Ein Dieb hätte es ihm nicht so geschickt nachthun können. Es schien, als wären seine Füße, als wäre sein Körper nicht von Fleisch und Blut: so leise, so luftig, so schattenhaft strich er in diesem Gemache umher. Er öffnete zuerst einige Kästchen und einen Schrank;.. hier fand er nichts als Dinge, die dahin gehören und mit denen man jedes Schlafgemach ausstattet.

Er schritt sodann zu einem Tische und zog dessen Schubladen heraus. Er fand nichts. — Er hob den Deckel ab — auch hier nichts; — er untersuchte die Winkel, Ritzen, ja selbst die Unterlage der Füße, wie er es früher bei dem Schranke gethan: nichts, nichts! —

Jetzt trat er zu einem Repositorium, auf welchem einige Bücher standen. Zuerst prüfte er das Gestell, sodann bespionirte er die Bücher, Blatt für Blatt....

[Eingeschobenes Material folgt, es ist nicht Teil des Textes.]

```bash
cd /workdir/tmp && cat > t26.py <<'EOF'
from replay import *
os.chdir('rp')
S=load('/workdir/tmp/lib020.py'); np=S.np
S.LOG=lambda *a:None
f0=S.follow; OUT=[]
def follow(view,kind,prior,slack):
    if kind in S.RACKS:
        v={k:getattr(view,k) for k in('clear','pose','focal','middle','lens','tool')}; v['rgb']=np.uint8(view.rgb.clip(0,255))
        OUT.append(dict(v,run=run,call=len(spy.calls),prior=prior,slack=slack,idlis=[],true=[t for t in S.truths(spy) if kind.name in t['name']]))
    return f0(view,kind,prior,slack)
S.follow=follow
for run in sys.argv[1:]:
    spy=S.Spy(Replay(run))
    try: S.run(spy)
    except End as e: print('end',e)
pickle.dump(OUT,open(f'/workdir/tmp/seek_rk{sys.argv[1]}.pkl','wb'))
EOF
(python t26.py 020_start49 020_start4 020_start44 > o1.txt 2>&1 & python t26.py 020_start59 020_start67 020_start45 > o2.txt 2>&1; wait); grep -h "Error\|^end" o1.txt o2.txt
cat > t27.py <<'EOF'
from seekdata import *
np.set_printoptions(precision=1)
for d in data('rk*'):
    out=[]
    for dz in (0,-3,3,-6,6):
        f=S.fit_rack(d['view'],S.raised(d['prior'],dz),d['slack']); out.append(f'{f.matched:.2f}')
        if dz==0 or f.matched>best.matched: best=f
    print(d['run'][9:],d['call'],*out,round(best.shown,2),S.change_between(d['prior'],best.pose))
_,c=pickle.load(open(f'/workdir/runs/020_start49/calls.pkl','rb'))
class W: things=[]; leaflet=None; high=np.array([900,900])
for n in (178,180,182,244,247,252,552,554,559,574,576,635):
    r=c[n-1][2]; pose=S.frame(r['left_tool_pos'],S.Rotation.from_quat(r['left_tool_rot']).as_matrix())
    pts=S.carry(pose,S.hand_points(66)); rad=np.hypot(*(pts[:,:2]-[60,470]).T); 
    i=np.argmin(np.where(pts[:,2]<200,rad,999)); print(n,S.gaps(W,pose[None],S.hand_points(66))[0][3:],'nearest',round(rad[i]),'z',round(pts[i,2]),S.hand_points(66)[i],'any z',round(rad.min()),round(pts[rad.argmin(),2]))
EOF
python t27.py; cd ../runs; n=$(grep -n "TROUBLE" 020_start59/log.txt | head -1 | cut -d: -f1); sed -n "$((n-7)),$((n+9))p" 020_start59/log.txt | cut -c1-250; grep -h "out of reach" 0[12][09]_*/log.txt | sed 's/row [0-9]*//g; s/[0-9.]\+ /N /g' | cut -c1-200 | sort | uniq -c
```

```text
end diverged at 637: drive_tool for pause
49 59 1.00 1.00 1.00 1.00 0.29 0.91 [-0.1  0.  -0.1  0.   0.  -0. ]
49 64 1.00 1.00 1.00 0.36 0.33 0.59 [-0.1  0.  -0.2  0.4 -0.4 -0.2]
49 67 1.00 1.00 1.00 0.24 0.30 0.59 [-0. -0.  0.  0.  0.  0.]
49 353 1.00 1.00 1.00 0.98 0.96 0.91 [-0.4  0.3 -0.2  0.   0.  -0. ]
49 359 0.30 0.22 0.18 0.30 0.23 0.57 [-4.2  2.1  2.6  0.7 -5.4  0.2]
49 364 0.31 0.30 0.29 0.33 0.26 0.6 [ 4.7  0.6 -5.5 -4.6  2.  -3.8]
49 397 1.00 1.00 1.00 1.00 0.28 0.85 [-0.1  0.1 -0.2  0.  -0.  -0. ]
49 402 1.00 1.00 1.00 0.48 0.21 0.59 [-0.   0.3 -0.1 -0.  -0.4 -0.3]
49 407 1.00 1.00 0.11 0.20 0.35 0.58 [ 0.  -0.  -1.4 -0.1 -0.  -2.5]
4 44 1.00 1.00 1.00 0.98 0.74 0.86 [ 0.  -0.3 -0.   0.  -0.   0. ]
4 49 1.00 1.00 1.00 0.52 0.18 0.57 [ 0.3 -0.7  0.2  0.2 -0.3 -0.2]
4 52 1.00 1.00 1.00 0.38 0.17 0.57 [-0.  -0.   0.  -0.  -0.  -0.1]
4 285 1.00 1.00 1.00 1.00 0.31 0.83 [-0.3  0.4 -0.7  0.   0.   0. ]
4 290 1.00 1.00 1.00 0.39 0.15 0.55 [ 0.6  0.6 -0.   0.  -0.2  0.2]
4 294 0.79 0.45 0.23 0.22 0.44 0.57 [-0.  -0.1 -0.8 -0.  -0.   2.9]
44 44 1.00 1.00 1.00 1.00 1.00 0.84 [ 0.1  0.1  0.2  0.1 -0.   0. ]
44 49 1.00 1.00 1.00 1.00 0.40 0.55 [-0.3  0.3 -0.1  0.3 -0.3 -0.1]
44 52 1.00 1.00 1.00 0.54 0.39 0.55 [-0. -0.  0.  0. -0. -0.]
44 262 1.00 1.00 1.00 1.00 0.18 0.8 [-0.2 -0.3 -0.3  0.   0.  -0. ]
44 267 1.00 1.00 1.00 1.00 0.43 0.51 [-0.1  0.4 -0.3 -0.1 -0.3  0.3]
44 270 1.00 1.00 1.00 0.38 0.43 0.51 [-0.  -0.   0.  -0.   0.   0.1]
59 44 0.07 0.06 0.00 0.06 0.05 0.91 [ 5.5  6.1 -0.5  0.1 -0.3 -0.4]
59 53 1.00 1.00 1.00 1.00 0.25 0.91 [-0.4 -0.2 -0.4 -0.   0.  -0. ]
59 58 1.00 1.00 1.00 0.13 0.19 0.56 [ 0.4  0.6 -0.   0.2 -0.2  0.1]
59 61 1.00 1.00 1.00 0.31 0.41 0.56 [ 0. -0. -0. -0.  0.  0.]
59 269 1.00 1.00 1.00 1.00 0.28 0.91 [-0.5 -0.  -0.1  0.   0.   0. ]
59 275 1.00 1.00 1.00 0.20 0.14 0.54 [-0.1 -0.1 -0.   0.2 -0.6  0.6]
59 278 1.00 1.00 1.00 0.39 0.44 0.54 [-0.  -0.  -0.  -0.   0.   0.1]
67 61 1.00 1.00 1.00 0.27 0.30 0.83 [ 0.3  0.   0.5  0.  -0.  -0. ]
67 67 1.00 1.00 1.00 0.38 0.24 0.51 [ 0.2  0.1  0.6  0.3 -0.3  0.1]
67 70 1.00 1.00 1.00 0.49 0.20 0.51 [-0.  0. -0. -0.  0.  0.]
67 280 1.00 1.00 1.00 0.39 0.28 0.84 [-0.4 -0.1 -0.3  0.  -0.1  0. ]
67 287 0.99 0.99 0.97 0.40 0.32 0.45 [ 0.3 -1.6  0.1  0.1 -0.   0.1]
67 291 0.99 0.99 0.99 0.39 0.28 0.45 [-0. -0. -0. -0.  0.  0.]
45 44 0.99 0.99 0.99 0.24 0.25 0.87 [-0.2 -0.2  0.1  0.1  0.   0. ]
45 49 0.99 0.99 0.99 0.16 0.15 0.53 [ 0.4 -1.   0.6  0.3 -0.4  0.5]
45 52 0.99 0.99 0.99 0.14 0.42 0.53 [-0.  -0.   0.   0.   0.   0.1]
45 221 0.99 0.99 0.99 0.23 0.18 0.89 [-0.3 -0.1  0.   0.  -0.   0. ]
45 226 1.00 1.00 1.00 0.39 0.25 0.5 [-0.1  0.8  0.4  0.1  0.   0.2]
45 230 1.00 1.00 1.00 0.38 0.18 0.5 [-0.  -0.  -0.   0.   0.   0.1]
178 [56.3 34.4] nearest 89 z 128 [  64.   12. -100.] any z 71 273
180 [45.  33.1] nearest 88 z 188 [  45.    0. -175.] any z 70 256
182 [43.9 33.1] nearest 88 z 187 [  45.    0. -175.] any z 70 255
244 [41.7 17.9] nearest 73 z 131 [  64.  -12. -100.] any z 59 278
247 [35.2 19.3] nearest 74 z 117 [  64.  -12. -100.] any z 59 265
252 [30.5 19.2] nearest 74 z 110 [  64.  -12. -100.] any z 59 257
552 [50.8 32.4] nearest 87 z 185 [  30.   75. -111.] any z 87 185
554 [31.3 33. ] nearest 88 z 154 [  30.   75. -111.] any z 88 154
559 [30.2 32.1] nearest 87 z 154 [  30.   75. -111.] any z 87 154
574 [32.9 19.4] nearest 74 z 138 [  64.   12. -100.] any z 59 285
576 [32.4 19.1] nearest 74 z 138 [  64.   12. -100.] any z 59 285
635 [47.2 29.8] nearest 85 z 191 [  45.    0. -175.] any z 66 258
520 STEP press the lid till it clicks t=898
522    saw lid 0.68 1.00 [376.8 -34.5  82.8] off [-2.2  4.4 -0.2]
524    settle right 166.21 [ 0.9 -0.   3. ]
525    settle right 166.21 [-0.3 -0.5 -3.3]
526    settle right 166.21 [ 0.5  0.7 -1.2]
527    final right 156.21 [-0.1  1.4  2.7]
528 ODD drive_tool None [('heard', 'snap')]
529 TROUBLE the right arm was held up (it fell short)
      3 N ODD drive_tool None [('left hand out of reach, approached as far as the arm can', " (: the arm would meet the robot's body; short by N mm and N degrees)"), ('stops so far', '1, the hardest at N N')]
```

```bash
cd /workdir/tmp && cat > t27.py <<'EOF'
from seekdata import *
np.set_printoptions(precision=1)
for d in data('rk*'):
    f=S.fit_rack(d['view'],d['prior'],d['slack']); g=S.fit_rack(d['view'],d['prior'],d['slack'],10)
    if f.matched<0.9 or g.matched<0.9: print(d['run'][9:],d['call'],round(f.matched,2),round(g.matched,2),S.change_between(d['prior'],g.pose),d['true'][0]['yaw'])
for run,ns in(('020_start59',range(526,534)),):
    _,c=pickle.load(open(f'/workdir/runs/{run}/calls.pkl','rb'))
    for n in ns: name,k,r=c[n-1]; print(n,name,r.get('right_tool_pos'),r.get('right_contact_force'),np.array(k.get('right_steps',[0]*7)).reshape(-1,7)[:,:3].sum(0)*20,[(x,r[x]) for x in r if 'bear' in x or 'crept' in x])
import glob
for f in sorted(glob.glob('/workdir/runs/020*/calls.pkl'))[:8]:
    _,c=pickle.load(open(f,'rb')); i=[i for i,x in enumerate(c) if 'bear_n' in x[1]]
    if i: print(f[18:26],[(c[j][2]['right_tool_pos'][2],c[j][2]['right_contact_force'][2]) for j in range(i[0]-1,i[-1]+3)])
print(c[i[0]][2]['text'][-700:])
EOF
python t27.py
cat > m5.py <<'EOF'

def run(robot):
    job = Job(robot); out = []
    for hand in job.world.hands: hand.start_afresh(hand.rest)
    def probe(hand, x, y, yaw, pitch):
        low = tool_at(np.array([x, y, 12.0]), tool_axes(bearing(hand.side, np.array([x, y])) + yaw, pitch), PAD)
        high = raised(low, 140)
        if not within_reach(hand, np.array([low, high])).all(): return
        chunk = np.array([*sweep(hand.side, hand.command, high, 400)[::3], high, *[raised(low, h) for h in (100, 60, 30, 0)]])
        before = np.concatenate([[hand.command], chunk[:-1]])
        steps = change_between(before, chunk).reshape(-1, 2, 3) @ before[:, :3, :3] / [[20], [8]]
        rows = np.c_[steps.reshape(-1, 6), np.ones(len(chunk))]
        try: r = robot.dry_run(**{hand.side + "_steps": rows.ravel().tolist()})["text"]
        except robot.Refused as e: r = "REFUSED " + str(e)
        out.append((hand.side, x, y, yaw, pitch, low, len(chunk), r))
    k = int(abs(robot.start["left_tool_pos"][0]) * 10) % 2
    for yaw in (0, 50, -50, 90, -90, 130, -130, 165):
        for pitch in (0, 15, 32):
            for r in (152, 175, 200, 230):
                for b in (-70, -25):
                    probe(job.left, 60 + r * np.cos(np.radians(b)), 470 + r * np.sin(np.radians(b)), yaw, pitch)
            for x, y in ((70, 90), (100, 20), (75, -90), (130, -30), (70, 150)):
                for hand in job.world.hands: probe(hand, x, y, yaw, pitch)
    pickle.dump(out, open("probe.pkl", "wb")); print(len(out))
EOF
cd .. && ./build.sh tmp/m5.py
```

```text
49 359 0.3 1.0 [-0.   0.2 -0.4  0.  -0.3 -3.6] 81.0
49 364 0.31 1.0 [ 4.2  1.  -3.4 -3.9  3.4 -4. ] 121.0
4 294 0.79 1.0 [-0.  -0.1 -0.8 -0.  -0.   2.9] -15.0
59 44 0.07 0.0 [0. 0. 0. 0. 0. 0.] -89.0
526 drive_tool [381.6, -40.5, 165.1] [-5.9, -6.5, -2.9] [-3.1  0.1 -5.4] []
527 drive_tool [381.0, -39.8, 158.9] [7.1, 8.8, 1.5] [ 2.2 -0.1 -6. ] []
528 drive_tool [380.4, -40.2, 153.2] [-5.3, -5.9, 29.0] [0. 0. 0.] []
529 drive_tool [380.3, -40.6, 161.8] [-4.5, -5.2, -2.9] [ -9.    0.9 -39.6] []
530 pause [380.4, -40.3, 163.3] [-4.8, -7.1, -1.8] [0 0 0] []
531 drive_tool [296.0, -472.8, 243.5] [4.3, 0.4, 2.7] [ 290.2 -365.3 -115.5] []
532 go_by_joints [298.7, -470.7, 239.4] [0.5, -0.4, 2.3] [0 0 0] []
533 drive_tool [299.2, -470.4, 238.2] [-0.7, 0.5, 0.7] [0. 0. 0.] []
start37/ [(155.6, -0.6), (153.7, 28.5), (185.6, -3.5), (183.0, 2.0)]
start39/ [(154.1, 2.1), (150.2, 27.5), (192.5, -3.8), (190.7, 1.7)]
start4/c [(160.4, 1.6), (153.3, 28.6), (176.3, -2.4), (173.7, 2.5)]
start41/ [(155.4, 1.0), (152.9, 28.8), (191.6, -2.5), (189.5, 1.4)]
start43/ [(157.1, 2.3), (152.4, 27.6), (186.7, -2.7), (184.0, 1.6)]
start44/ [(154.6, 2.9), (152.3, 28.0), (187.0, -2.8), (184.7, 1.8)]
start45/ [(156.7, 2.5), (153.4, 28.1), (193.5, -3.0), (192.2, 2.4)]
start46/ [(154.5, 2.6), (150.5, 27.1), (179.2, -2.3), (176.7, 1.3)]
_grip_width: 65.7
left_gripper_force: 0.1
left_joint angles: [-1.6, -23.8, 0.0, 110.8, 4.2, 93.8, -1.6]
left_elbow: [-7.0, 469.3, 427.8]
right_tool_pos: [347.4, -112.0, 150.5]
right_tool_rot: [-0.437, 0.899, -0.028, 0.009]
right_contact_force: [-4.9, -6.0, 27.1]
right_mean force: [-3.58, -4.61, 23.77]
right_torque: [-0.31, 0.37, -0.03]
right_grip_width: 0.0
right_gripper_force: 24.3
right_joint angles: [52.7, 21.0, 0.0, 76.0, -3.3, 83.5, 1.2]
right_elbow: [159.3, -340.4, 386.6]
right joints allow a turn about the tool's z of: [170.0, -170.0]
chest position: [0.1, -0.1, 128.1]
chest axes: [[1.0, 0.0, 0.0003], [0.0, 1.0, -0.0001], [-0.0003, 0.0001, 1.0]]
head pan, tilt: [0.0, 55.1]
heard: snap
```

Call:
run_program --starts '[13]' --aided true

Halt! hier fand er Etwas: einen Zettel mit den Zahlen: 58 — 21 — 333 — und 578 — —. Was war das? Sicherlich eine Chiffersprache. — Konnte es aber nichts Anderes sein? — Und was hätte es sein sollen? — Mit der Lotterie machte seine Gemahlin sich niemals etwas zu thun... Also steckte hinter diesen Zahlen gewiß irgend ein verborgener Sinn, von dem man nicht haben wollte, daß er einem Andern bekannt werde. —

Mit zitternden Fingern ergriff der Mann das Papier, faltete es und steckte es zu sich.... dann fuhr er mit seiner Nachsuchung fort.

Unter dem Repositorium lag eine halbverwelkte Hortensie. Woher kam diese? Sie mußte erst gestern gepflückt worden sein — — aber gestern war ja Cölestine nicht im Garten gewesen, sie hatte sich mit ihrer Garderobe unterhalten. Freilich konnte sie sich eine Hortensie durch den Bedienten haben holen lassen, denn in ihrem Garten gab es deren.... Aber das schien nicht wahrscheinlich, denn Cölestine pflegte sonst diese Blume nicht zu lieben.... Wie, wenn es ein Geschenk jenes eitel-glänzenden jungen Mannes wäre — dessen sprechendes Bild diese reizende aber duftlose Blume war? Unwillkührlich mochte das Schicksal sie ihm in die Hand gespielt haben — denn das Schicksal liebt solche Ironien. — Indeß... so weit konnte die Vertraulichkeit der Beiden doch noch nicht reichen?! — — Ach, wer wird dies entscheiden wollen! Alles war möglich und das Schlimmste um so eher! — — Wie schön reimte sich Folgendes zu einander: Cölestine hatte gestern die Blume empfangen, (vielleicht ließ der Chevalier sie zufällig fallen) — sie legte dieselbe an ihr Herz — ganz dicht an’s Herz — und dort blieb die Hortensie bis zum Augenblicke des Schlafengehens, wo sie unter die Bücher fiel. —

Er steckte auch sie zu sich.

Jetzt gab es in diesem Gemache nichts mehr zu untersuchen und unser Mann ging hinaus, um sein Geschäft in den andern Gemächern fortzusetzen... Da stand zuerst das Boudoir. — Ach hier in den tausend Fächern, Büchsen, Dosen — Schatullen und Kästchen — hinter diesen tausend Decken, Vorhängen, Falten und Draperien — — unter diesen Kissen, Pölstern, Teppichen — was konnte da nicht Alles versteckt werden? Alexander verzweifelte fast an dem Erfolge einer Untersuchung, die er hier anstellen sollte.... Er wußte nicht, wo er anzufangen habe.... Doch die Eifersucht weiß sich immer Rath zu schaffen; auch ermüdet sie niemals.